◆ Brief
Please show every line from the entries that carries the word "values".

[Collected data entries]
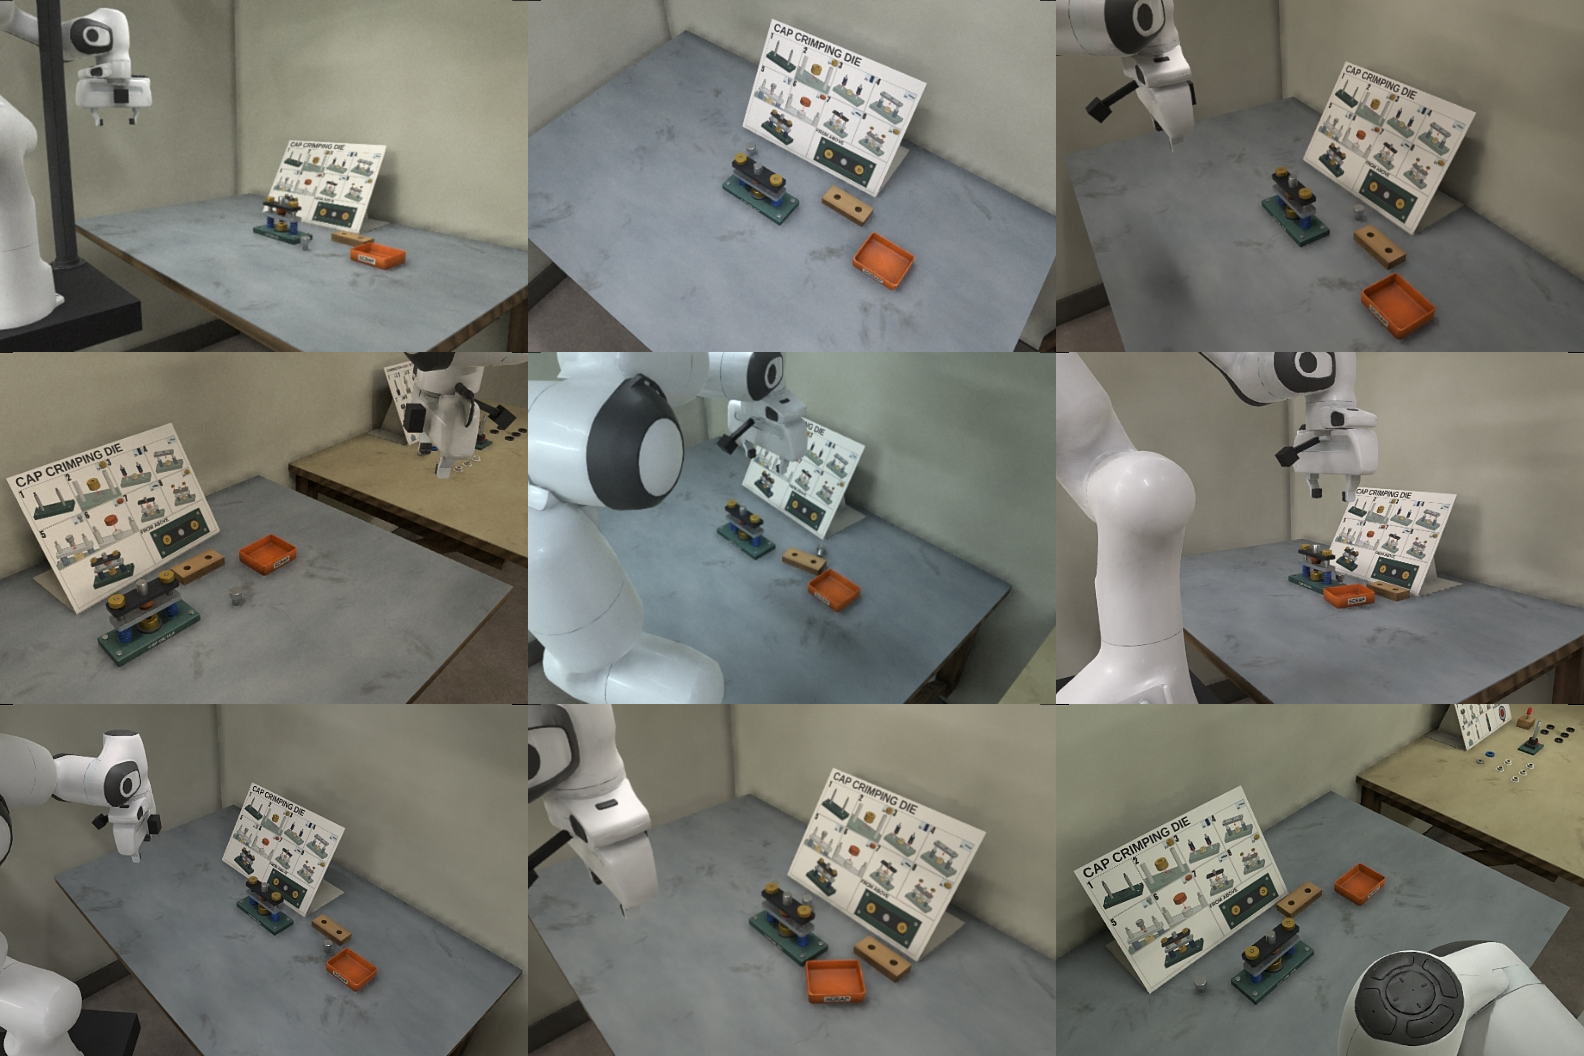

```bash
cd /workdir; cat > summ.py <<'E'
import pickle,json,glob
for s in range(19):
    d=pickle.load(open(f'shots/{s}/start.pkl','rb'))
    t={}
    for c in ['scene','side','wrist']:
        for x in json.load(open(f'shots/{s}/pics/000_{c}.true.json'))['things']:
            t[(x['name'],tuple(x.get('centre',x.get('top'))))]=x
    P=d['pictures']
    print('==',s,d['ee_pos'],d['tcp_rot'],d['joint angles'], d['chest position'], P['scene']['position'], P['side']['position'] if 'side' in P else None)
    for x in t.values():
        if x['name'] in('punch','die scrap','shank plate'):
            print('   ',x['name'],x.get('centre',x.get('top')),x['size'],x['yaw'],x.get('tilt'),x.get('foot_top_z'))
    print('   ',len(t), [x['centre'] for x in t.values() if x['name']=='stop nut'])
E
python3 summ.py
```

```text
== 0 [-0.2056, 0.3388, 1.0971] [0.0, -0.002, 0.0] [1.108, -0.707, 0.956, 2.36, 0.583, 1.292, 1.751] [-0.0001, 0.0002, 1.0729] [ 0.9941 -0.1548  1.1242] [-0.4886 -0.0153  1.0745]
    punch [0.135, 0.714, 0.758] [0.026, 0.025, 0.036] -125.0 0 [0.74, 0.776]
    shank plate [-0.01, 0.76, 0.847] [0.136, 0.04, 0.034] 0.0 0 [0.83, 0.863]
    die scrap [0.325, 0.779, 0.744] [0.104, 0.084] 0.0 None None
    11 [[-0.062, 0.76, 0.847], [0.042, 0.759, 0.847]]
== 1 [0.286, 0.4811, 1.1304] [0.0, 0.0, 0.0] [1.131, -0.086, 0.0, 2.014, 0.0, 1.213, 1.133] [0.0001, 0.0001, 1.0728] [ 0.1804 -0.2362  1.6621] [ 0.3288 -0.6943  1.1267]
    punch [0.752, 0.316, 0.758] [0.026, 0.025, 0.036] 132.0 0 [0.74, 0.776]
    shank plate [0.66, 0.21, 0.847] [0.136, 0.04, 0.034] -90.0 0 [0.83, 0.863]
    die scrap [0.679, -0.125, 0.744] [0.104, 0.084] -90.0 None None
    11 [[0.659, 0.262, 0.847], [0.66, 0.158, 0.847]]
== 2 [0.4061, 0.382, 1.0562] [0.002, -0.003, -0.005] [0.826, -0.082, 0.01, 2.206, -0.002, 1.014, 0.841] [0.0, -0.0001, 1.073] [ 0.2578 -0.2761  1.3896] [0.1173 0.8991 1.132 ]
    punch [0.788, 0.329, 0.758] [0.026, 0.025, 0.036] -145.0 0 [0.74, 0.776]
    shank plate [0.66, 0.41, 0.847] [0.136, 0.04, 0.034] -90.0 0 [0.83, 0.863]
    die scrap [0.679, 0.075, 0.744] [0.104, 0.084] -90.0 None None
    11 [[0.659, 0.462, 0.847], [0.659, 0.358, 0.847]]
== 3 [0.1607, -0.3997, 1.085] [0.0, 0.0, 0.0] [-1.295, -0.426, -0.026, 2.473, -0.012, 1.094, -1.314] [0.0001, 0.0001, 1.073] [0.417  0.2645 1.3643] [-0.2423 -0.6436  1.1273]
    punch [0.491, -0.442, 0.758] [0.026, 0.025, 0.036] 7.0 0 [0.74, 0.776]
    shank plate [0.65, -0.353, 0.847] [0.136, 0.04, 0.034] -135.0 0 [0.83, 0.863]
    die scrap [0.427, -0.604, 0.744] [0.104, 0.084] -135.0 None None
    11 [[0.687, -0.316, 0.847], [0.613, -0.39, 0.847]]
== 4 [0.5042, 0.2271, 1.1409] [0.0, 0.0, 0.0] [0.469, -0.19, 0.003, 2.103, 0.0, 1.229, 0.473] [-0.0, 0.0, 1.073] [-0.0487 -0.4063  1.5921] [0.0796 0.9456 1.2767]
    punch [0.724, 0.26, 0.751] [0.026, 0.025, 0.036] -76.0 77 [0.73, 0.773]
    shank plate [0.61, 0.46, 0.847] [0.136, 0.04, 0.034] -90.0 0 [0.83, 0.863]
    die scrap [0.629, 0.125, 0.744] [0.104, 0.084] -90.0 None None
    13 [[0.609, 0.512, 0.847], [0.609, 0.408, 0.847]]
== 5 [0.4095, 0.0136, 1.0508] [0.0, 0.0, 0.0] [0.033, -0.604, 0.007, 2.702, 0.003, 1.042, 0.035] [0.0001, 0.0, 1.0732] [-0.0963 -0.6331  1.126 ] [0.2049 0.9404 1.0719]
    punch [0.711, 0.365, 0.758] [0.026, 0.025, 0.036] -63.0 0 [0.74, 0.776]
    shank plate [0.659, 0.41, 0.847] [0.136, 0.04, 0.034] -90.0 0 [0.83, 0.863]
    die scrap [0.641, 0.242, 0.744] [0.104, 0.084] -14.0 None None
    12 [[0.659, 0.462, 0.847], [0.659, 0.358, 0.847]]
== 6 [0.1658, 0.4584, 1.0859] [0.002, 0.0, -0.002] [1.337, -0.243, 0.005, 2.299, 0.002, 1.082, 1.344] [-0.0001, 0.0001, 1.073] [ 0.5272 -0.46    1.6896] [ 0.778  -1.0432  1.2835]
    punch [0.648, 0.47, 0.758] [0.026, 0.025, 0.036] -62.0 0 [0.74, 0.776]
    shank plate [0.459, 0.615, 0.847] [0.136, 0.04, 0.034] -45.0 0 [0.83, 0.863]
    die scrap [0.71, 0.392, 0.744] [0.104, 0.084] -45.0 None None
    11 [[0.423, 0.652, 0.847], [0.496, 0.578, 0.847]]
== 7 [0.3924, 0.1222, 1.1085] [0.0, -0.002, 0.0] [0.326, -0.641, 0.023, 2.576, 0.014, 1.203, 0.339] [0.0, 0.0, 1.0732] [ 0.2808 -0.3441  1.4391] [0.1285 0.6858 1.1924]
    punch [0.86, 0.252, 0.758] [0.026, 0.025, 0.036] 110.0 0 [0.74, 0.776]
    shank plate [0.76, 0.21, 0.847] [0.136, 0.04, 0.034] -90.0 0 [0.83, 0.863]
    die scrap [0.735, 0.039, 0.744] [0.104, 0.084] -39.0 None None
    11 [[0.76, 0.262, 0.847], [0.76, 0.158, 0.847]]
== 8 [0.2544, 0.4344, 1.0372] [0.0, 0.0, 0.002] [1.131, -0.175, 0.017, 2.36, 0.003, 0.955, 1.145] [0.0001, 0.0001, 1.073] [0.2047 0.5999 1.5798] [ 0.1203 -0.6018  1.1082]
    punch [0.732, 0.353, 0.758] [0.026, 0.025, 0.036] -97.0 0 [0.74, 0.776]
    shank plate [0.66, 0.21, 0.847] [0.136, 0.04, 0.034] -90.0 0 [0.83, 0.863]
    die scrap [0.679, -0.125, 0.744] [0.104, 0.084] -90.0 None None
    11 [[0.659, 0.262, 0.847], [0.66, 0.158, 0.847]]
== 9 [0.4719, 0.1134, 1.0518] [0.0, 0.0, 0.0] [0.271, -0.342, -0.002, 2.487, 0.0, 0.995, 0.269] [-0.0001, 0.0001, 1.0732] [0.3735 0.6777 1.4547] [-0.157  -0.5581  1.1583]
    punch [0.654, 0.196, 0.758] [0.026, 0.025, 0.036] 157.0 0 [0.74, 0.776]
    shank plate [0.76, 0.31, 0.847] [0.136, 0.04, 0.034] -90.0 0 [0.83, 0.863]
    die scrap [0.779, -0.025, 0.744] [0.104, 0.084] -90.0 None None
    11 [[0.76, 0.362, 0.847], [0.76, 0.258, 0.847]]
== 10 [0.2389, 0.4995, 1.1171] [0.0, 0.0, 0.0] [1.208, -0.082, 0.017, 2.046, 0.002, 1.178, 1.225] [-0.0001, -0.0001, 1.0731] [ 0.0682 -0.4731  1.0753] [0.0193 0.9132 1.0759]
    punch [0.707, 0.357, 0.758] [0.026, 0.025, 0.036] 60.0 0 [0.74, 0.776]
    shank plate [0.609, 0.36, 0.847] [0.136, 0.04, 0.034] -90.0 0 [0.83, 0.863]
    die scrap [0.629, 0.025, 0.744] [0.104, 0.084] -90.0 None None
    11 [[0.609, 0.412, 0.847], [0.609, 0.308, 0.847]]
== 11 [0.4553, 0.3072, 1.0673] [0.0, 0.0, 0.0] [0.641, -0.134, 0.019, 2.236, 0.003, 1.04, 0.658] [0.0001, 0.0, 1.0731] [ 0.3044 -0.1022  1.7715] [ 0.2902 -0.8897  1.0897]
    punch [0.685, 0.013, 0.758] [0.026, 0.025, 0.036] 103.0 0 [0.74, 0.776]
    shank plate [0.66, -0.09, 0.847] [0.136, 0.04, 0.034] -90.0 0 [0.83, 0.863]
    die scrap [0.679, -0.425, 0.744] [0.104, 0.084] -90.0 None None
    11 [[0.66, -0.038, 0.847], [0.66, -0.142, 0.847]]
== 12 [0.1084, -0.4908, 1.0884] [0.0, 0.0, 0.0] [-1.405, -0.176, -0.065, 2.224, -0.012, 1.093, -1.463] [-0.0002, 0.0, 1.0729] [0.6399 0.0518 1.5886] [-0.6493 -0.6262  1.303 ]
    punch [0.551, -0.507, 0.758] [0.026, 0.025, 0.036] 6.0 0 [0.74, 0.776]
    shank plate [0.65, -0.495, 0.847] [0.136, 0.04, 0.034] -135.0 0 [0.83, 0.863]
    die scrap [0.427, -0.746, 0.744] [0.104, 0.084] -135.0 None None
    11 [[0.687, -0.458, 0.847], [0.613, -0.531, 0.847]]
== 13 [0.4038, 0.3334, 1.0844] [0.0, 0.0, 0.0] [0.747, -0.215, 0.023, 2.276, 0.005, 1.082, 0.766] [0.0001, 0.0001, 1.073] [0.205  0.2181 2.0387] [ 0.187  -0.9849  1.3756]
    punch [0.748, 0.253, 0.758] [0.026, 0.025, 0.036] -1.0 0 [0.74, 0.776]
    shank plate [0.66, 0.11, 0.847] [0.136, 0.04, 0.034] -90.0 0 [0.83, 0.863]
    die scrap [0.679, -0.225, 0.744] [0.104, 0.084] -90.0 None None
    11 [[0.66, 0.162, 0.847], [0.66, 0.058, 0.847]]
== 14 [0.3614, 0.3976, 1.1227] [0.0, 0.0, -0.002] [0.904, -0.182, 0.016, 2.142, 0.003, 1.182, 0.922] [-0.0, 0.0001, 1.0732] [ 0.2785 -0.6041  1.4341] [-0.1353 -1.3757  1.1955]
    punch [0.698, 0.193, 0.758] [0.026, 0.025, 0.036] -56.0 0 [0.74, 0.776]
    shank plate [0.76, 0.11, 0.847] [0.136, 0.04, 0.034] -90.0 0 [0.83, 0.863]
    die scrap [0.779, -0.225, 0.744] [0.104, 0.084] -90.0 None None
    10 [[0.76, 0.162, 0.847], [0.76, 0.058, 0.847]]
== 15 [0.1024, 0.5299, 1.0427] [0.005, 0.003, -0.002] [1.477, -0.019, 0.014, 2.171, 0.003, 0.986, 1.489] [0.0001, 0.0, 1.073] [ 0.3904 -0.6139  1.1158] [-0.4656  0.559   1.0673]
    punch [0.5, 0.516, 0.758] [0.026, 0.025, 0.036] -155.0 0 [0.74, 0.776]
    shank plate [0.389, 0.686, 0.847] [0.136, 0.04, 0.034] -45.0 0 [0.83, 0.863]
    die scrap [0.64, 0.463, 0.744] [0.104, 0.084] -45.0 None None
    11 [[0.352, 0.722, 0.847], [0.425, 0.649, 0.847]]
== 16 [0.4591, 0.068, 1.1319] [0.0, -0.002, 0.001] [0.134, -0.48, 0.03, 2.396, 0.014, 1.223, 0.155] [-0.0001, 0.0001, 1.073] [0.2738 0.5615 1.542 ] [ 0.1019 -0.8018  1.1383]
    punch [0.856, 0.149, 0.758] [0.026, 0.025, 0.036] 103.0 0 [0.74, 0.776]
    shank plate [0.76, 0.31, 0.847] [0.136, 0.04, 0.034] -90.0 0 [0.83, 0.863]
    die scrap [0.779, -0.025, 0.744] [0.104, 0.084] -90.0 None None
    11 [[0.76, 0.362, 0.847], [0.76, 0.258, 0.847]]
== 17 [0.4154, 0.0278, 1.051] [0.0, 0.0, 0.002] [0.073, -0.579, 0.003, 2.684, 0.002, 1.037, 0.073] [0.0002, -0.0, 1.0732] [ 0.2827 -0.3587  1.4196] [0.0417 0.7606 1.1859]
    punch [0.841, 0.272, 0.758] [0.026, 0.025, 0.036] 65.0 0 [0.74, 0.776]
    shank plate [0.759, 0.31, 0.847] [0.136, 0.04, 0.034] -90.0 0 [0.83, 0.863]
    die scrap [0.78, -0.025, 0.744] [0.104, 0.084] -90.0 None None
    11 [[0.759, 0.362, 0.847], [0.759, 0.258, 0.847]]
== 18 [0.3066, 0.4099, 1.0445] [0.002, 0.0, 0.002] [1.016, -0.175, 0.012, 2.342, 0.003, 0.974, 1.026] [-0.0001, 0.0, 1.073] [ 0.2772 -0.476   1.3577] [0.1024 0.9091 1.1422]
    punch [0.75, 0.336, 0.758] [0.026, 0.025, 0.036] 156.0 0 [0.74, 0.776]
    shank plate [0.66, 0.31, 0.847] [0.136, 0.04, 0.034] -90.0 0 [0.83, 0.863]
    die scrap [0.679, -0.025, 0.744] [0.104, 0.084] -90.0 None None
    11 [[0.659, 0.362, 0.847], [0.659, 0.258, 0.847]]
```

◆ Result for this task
    for x in t.values():
    print('   ',len(t), [x['centre'] for x in t.values() if x['name']=='stop nut'])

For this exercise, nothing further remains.